She goes, ‘And it was like people actually hated me because of my weight, and that made me hate myself more, you know?’

I look down again, at the back of the guy’s feet in front of me, at the passport.

That guy in front – some tired Dutch dad – has got cotton wool in his right ear. He takes a step forward, touches his ear now, as if he heard me think it.

Three left ahead, then it’s my turn.

I fill the cotton wool guy’s space and the queue loses a name, changes shape, changes length, holds the order, holds the thing that makes it a queue.

I’ll take a stab at twenty.

Formerly fat-headed Scottish girl behind me is twenty.

Not easy with just a voice to go on.

Cotton-wool man is, what? Say, forty-four?
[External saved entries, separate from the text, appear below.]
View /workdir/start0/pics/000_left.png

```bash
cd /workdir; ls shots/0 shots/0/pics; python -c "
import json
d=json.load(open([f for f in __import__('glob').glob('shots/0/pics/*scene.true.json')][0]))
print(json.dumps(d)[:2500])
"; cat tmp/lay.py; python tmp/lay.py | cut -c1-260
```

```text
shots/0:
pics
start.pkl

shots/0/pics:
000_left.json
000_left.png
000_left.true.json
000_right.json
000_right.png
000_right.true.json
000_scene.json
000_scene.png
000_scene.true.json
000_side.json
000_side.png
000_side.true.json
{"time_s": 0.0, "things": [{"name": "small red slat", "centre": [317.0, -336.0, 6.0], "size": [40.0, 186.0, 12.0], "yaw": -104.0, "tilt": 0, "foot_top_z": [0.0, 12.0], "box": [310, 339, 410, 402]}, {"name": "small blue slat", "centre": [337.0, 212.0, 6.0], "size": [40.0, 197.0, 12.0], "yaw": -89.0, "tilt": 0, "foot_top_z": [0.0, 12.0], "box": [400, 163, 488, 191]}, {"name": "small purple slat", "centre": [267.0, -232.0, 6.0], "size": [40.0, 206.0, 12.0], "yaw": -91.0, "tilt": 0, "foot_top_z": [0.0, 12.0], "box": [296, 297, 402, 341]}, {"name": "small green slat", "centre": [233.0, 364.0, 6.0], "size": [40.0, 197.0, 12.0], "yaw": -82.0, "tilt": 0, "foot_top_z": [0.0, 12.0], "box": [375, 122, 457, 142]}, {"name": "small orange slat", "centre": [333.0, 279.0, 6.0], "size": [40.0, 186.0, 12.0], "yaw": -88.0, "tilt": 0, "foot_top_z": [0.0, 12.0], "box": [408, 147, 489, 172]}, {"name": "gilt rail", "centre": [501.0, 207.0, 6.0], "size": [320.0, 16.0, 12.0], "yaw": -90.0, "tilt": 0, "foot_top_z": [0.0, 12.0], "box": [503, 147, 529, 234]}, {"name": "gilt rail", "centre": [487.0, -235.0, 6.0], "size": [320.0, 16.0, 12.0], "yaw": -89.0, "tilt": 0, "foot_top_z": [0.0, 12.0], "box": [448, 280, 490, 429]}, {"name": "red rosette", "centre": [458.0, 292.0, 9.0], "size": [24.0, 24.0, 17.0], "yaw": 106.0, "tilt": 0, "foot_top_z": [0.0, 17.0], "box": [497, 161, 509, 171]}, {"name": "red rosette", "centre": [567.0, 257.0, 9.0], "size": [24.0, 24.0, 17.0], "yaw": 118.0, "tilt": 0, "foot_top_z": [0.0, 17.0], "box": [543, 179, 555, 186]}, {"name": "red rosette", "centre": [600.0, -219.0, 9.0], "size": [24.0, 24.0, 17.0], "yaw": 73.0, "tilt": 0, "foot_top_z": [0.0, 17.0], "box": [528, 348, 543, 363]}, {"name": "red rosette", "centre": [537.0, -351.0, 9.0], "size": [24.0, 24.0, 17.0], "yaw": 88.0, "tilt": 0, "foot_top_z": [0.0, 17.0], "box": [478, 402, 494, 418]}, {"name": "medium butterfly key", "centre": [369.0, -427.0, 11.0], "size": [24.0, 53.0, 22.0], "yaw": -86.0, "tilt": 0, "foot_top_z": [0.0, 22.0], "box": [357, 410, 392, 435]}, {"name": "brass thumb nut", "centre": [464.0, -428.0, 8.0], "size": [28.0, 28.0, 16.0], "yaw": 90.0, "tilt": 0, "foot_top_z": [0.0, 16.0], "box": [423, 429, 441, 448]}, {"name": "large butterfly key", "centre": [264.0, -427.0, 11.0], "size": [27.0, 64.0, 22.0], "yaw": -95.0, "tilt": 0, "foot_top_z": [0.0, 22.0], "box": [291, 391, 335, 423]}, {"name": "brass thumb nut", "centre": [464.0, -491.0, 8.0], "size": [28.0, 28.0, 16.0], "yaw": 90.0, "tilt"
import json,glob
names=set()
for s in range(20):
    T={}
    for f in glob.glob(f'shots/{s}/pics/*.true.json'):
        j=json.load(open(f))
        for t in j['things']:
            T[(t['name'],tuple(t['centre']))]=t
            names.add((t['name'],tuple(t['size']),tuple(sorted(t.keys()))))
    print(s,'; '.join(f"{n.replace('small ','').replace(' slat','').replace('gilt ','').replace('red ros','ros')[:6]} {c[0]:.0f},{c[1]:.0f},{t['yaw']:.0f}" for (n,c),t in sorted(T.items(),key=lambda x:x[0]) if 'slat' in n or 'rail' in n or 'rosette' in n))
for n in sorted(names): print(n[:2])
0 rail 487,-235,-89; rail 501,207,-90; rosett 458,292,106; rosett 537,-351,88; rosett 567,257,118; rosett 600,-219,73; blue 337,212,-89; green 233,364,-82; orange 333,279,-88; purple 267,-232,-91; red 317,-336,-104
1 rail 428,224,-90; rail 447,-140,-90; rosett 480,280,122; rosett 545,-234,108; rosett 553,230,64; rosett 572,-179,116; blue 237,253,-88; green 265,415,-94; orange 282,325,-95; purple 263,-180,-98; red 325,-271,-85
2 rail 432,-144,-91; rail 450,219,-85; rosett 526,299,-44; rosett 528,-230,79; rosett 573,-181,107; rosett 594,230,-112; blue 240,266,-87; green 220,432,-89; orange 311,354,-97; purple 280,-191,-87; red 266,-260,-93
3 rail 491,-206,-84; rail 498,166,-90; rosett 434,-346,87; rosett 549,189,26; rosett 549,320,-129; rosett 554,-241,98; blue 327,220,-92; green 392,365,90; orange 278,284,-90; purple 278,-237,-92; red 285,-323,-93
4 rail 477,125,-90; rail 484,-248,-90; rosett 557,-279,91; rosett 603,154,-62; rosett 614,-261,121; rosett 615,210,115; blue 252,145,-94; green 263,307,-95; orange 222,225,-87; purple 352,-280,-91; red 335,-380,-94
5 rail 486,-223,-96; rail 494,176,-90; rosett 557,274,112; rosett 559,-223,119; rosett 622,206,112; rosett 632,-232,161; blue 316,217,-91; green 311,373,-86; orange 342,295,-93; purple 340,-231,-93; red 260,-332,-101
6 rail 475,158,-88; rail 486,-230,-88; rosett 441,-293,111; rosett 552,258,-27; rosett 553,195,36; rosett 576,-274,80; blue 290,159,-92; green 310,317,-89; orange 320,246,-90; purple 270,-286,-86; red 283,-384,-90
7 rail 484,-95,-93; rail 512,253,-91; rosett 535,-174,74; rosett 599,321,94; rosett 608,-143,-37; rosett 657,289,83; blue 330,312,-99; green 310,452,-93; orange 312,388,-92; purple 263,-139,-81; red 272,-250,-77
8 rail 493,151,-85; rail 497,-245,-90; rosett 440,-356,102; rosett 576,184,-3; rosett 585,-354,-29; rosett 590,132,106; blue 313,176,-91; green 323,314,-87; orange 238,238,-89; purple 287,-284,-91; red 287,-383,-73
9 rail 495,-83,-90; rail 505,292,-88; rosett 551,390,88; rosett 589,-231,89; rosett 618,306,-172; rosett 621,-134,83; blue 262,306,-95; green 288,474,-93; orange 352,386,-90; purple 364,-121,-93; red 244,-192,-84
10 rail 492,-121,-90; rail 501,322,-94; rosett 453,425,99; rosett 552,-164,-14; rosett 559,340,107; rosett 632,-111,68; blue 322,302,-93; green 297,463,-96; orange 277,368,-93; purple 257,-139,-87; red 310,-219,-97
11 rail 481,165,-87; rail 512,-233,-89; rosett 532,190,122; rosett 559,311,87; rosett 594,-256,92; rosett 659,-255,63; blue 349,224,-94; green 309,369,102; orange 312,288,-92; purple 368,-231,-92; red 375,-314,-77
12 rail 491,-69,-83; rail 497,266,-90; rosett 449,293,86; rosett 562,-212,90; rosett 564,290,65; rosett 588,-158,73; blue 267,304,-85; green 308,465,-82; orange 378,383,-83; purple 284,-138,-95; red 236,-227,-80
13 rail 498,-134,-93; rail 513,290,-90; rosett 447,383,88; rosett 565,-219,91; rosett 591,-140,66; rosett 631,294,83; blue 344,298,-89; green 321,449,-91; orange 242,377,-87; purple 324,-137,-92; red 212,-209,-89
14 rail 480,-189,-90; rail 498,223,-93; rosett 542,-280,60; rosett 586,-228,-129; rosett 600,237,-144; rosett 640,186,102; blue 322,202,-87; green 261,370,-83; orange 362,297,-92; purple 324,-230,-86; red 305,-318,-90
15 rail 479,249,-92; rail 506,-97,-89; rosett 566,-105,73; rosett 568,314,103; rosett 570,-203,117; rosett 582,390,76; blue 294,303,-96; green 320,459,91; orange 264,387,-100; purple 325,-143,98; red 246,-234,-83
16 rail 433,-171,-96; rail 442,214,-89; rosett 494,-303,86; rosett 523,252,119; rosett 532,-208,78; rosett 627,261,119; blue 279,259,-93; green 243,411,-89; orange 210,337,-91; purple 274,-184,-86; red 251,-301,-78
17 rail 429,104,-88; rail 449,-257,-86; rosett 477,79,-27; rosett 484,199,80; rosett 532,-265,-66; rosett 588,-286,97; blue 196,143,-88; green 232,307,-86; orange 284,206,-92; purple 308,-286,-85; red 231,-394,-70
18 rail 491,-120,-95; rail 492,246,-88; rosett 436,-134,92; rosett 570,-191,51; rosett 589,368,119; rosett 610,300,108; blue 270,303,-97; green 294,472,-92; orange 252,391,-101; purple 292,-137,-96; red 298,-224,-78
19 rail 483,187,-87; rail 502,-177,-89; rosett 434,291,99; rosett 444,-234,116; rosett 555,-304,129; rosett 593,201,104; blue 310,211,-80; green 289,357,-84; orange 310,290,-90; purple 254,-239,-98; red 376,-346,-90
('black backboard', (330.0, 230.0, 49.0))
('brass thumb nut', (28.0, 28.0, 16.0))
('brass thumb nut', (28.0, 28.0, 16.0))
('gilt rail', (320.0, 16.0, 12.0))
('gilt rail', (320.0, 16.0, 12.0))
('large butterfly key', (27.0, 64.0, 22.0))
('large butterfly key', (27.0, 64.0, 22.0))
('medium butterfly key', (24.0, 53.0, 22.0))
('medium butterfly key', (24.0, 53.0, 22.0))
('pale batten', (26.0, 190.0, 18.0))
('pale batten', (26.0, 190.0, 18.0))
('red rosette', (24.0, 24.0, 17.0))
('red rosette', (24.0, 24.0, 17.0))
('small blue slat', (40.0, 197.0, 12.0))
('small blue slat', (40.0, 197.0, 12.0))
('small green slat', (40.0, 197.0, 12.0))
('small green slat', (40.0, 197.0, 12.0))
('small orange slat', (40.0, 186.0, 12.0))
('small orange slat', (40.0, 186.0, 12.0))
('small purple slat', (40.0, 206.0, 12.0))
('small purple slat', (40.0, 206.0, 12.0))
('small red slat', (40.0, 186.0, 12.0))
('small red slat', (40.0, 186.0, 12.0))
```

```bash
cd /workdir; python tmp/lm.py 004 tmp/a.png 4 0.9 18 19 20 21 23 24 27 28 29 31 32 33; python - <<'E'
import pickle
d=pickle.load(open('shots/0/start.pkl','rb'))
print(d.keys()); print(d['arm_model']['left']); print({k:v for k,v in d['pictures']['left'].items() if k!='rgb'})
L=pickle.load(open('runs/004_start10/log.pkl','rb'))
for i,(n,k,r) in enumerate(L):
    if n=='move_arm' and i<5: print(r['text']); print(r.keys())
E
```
And I’ve caught myself again, weighing up patterns and calculating vintage. And I’m so fed up pushing this stuff, this useless adding and subtracting, around my mind.

She goes, ‘I know Mia, right? You know the other Mia, right?’

The guy behind the glass looks up at me again.

Eye contact.

And I find myself suddenly dismantling my Mr-Average-in-the-Queue act and staring back.

Tick, tock.

And he stares too.

All right now … there’s going to be some sort of incident.

Tick tock, tick tock.

And his eyes shift to the face of the woman in front of him. He says something, shoves her passport back like change from a drug dealer.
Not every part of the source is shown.